Sarah Chen, de 34 años, llegó a Bangkok el 15 de marzo de 2019 como tantos otros viajeros occidentales: con una mochila, un itinerario suelto y la ilusión de perderse en los laberintos de Khlong Toei. Se hospedó en el hotel Chakri Palace, un modesto establecimiento de tres plantas ubicado en la Soi 39, apenas a 180 metros de la estación BTS Ari. Era una distancia que podría recorrerse en tres minutos caminando. Nunca llegó a destino. Su desaparición, registrada en los expedientes de la policía tailandesa bajo el código 2019-BKK-4847, permanece sin resolver una década después.

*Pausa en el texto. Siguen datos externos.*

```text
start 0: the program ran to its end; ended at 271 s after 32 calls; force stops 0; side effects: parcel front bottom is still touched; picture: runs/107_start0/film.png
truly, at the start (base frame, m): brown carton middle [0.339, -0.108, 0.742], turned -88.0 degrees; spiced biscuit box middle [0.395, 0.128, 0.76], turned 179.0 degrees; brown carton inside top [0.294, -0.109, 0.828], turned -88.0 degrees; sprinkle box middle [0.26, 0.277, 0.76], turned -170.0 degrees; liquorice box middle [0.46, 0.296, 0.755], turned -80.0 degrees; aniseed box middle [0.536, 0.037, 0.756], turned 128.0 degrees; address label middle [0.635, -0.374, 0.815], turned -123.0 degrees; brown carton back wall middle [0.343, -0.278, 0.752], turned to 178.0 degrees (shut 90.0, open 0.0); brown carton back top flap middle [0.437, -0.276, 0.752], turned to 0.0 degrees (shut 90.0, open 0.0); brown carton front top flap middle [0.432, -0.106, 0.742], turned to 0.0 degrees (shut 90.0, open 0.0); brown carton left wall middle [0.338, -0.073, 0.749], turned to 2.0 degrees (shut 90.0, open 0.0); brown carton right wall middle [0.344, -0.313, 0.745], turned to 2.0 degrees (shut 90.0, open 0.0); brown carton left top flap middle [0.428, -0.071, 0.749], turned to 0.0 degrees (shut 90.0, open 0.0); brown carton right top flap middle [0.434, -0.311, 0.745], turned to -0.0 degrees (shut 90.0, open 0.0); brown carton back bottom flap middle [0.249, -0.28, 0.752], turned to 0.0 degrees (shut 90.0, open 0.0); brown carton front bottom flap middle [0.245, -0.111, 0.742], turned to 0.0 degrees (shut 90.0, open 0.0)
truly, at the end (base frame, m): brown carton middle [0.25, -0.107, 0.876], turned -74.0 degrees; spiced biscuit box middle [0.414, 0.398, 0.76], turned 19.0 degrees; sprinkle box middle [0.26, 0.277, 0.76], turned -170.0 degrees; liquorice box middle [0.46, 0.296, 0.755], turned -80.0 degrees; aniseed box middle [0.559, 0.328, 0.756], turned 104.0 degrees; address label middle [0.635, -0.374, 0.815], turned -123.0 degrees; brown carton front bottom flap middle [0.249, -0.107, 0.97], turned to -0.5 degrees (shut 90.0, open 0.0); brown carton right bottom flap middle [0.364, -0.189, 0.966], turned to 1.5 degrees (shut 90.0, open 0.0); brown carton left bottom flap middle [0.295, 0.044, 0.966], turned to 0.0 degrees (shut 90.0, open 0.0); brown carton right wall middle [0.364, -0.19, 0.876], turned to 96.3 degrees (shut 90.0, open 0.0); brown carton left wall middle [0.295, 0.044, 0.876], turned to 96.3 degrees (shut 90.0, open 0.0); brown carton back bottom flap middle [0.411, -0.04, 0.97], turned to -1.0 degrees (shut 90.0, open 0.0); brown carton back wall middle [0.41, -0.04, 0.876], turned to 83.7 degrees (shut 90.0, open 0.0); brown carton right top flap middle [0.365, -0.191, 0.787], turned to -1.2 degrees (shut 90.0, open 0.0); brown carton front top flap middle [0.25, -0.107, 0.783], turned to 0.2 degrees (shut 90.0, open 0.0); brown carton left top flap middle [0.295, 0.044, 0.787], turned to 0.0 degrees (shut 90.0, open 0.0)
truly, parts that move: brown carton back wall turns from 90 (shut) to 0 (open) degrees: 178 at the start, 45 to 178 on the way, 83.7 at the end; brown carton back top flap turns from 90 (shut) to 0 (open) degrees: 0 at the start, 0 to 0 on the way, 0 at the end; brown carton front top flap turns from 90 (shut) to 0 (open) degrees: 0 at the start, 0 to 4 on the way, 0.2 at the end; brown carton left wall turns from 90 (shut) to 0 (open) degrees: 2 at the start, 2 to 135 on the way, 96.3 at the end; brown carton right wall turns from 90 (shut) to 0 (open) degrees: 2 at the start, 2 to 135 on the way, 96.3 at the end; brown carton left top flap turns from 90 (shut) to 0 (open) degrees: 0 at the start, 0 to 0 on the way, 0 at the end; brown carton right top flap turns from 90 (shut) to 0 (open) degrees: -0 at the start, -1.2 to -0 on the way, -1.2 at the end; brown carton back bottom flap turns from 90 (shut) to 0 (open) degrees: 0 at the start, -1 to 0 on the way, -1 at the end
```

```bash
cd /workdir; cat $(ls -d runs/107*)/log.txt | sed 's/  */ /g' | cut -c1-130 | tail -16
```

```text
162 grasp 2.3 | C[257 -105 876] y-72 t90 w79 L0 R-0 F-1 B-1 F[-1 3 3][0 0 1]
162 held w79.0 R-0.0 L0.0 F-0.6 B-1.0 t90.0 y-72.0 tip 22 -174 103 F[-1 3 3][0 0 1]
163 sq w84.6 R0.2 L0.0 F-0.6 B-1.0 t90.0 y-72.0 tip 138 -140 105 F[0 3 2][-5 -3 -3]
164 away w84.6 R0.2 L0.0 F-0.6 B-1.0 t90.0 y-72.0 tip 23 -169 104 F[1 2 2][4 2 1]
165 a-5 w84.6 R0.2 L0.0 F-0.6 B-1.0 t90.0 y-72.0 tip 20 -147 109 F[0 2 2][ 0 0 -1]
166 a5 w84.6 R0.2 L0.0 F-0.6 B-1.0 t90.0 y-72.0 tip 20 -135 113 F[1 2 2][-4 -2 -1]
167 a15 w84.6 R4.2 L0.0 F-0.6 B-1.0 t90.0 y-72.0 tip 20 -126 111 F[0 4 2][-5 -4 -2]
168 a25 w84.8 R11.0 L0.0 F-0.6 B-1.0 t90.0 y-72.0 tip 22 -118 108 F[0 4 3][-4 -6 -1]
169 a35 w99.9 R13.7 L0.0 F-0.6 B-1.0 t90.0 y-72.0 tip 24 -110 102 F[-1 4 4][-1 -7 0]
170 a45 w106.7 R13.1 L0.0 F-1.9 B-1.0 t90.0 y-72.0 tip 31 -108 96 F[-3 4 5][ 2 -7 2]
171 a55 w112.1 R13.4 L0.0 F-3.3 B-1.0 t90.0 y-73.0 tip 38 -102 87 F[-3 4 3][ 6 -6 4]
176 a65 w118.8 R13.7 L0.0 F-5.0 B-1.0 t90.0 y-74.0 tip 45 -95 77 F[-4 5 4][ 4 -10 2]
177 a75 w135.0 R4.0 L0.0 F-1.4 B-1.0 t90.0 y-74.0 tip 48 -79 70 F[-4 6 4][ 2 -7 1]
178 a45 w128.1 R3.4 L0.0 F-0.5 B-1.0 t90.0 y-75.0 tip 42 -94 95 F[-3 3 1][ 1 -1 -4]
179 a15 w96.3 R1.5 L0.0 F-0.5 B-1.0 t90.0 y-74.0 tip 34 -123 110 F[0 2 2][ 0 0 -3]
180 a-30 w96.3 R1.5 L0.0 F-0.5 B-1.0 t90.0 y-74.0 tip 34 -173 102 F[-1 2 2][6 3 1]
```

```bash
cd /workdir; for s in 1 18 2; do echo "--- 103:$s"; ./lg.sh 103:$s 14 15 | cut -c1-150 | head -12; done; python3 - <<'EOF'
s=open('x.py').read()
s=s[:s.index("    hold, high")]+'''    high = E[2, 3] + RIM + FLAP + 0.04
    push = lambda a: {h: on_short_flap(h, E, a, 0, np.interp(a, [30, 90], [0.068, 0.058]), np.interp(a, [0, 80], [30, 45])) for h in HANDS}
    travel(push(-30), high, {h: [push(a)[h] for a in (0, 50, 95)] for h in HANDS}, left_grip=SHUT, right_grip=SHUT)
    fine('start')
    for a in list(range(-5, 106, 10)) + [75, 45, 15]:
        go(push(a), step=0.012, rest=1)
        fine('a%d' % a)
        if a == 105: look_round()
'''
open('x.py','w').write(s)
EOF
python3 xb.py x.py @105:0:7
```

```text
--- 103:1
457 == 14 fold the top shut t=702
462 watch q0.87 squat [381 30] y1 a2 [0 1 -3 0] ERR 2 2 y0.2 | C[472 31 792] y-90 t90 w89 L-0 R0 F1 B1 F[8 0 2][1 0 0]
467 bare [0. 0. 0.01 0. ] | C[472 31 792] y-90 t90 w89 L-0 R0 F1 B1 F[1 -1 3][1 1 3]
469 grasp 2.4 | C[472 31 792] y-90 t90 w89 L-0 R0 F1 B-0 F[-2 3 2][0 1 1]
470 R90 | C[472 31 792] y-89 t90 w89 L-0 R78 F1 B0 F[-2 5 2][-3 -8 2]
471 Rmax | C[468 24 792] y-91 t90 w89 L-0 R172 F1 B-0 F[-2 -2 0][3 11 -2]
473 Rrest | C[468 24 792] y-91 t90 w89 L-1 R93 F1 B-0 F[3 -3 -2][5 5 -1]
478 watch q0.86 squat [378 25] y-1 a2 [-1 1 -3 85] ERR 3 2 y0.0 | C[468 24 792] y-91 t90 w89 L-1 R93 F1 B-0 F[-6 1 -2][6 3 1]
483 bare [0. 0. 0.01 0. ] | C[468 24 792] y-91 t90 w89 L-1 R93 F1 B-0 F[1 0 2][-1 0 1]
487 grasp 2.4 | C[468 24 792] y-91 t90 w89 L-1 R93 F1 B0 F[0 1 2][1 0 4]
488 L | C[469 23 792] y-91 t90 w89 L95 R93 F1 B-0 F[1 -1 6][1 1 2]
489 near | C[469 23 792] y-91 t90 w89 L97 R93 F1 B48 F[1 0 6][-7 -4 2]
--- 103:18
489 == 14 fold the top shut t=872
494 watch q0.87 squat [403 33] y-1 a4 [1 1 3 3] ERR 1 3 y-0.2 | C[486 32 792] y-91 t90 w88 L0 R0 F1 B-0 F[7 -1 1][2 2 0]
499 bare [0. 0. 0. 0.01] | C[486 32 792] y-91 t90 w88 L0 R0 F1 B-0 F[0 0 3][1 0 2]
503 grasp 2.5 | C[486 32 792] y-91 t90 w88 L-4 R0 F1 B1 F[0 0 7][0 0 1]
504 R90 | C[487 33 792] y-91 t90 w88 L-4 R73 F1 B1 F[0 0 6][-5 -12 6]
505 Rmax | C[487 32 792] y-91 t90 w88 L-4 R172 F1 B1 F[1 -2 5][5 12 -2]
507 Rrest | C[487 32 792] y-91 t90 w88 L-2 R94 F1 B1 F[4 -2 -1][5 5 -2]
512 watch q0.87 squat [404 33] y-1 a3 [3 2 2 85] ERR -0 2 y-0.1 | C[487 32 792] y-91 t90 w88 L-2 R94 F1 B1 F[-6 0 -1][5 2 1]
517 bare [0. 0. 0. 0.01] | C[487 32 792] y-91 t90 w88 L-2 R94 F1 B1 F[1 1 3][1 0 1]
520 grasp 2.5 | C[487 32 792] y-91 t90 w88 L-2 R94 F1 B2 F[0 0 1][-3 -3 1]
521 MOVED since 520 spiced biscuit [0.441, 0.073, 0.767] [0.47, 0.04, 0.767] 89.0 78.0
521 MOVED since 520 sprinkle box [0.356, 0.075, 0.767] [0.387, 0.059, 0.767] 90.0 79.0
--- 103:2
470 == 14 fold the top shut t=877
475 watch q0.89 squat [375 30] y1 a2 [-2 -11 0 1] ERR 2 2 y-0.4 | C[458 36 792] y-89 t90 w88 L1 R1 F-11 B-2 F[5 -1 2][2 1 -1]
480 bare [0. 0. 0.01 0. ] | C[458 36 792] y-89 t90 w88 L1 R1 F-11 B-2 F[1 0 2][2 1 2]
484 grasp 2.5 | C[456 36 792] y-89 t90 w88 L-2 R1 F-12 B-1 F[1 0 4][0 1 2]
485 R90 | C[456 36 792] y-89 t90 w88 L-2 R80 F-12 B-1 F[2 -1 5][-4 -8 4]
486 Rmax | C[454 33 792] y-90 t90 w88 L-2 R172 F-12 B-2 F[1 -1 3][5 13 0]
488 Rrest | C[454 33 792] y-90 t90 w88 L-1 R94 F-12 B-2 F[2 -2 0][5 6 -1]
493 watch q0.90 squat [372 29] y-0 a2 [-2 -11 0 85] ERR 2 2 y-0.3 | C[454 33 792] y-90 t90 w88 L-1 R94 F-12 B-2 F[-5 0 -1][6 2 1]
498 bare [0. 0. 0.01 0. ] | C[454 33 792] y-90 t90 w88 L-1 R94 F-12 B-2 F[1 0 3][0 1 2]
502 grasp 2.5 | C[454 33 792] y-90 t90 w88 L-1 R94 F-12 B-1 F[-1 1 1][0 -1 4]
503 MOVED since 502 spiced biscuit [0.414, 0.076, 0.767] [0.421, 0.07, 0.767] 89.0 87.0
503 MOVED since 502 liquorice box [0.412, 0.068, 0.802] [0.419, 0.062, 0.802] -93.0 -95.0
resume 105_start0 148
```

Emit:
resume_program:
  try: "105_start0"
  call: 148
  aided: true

El último registro visual de Sarah fue capturado por la cámara de seguridad del hotel a las 19:47 horas. La grabación muestra a una mujer de cabello oscuro, vistiendo una camiseta blanca y pantalones cortos azules, saliendo por la puerta principal con una pequeña mochila de día. Según su diario de viaje, que fue recuperado días después en su habitación, tenía intención de visitar el Night Bazaar de Chatuchak antes de cenar cerca de la estación. Pero entre ese punto de partida y la estación de BTS, Sarah Chen desapareció. Las cámaras de seguridad instaladas en los comercios aledaños y en el andén de la estación jamás registraron su presencia. Es como si se hubiera evaporado en el aire húmedo de la noche tailandesa.

El Callejón Que No Aparece en los Mapas

Investigadores posteriores descubrieron algo inquietante: entre el hotel Chakri Palace y la estación de BTS existe una pequeña red de sois y pasajes que no figuran de manera clara en los mapas digitales oficiales. Durante décadas, esa zona fue terreno de vendedores ambulantes, residencias informales y pequeños negocios de dudosa reputación. Un funcionario de la policía de Bangkok, quien pidió anonimato, sugirió que Sarah pudo haberse extraviado en esos callejones durante la noche, pero su explicación careció de solidez: ¿por qué ninguna persona la vio? ¿Por qué no activó su teléfono móvil para pedir ayuda? Su celular fue hallado en la habitación del hotel junto a su pasaporte y dinero.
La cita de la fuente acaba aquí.